According to Poppler, Turner also told police he and Carlisle put Malaya and brother C.J. into a car, picked up a friend and went to Charlotte to get heroin on the day in question. On the way back, they stopped so Turner could go into a gas station restroom and shoot up. When they got home, he injected the rest of the heroin.

A medical expert reviewed Malaya’s records and told prosecutors she died of injuries sustained just a few hours before she was found unresponsive. In June 2014, authorities charged the only adults with her during that time, Turner and Carlisle, with first-degree murder.

As prosecutors prepared for trial a few weeks ago, though, the surgeon who operated on Malaya told them he’d found extensive dead tissue in her abdomen. That meant she would have suffered the blunt force trauma 24 to 36 hours earlier than first thought. In that period of time, prosecutor Butler said, an untold number of people had contact with Malaya, including her mother and the man who accompanied Turner and Carlisle on the drug deal.

That also meant there was no way the child was OK and munching on snacks earlier in the day. “She would not have been able to eat. She would have been in great pain,” Butler said.

Confronted with this evidence, Malaya’s mother said the child was not fine when she went to work, prosecutors said. She’d heard days earlier that Malaya had fallen down the steps; the child’s arm was tender and she was moping around. But the mother did not take Malaya to a doctor because she was afraid the Department of Social Services would take her children.

The felony child abuse charges to which Turner pleaded guilty stem from the two falls — one when Malaya, playing unattended, fell down a flight of stairs and broke her collarbone, and one when she fell out of a high chair while not properly secured and broke several ribs.

Jennifer Hyatt, lead investigator in the case from the Kannapolis Police Department, told the judge the entire department carried the burden of seeking justice for Malaya. “She couldn’t tell us the story of what happened,” Hyatt said.

She said the district attorney’s office went above and beyond in the case.
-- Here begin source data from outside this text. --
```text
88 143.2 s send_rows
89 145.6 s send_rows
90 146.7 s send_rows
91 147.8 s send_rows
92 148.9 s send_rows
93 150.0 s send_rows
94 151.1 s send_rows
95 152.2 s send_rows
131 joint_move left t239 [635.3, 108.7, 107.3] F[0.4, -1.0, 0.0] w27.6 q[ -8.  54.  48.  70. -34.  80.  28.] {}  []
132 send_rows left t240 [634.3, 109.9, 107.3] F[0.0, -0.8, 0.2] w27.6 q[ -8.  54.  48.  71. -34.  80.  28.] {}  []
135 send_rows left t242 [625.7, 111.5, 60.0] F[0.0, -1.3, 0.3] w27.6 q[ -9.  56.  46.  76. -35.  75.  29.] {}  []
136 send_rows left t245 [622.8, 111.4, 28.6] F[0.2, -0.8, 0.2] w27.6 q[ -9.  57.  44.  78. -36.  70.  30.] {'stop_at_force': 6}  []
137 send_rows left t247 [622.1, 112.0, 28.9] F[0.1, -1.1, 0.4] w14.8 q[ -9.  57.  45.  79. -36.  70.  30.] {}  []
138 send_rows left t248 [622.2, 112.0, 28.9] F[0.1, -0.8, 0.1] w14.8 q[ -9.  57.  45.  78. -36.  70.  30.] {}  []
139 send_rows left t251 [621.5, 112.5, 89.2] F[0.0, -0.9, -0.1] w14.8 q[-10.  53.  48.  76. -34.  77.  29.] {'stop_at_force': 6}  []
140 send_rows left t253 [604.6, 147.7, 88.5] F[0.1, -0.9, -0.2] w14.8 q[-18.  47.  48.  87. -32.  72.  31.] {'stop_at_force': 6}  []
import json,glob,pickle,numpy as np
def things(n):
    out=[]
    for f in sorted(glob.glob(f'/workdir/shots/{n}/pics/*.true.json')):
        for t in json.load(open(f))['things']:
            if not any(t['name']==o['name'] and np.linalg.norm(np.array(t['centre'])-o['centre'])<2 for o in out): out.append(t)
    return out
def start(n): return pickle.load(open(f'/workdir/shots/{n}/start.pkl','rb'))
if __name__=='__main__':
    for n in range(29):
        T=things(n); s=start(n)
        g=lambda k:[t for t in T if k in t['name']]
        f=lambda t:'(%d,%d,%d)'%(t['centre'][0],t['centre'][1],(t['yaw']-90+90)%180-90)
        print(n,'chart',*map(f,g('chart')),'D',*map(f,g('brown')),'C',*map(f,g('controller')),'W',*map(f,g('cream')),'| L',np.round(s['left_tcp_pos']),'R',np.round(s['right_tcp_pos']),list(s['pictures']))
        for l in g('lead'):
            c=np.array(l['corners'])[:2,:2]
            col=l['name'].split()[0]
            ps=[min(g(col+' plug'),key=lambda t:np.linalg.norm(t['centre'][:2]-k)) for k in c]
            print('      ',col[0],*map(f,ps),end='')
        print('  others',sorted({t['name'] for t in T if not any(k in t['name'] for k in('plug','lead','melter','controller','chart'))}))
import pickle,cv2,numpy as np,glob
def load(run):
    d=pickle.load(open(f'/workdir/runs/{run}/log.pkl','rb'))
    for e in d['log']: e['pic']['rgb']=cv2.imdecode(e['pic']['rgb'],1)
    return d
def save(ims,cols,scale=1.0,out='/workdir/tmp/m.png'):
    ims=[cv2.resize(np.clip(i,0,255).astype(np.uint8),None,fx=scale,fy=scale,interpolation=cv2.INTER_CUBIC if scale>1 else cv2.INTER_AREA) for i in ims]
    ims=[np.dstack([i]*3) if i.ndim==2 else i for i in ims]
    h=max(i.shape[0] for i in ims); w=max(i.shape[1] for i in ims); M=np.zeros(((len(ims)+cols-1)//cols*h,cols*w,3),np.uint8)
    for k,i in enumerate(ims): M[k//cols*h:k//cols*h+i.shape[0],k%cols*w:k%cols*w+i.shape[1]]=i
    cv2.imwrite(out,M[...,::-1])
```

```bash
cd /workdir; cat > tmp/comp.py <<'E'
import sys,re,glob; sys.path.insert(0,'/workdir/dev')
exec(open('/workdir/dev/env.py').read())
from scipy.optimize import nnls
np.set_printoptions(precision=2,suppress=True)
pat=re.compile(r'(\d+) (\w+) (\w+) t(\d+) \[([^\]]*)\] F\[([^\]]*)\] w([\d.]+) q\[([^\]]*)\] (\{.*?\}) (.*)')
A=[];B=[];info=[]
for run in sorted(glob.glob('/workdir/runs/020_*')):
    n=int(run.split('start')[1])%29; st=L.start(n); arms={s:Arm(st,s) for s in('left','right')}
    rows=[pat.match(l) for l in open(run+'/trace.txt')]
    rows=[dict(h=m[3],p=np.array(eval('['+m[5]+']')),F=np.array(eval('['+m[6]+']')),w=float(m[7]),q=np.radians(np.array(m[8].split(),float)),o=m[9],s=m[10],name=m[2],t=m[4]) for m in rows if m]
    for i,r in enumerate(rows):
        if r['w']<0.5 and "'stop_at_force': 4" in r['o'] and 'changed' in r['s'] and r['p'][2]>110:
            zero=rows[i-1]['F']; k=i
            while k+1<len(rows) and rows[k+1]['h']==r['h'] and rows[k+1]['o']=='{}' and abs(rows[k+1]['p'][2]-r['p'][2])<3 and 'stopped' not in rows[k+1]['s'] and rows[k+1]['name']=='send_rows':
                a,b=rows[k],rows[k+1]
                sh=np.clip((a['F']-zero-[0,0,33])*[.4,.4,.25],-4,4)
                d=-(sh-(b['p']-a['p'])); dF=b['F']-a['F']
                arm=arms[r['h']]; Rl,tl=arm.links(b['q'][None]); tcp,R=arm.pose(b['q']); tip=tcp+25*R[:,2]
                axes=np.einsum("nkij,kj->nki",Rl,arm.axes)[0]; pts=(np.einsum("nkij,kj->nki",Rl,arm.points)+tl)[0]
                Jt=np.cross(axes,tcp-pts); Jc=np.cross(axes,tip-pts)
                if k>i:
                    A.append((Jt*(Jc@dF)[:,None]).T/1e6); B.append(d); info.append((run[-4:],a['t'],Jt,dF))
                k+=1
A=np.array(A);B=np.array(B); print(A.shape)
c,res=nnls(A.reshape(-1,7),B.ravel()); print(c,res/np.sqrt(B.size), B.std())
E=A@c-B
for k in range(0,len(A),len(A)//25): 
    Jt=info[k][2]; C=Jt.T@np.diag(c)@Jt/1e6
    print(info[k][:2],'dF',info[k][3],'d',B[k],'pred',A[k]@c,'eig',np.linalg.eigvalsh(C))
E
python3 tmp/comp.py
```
At the judge’s questioning, Hyatt said she believes the plea arrangement with Turner was appropriate.

In all, five Kannapolis officers attended the hearing. Chief Woody Chavis said they had put thousands of hours into the case, which he said was one of the worst child abuse cases he had seen.

As for justice for Malaya, Chavis said, “We’ll take what we can get.”

Malaya’s father, Jamie Heun, told the court a day doesn’t go by that he doesn’t think of Malaya’s smile and laughter. He can never hold her or kiss her good night again, he said — that was all taken away by the people he trusted to care for her.

“This is the worst feeling a father could have,” he said.

The judge said it is hard to imagine the pain Malaya had to go through. “This is a really sad situation,” Crosswhite said.

Turner, who was represented by Alec Carpenter of Greensboro, once smiled briefly at family members as they seated themselves in the courtroom, but he declined to make a statement during the hearing and showed no emotion.

Carlisle is out on $500,000 bond. The date of her trial has yet to be set.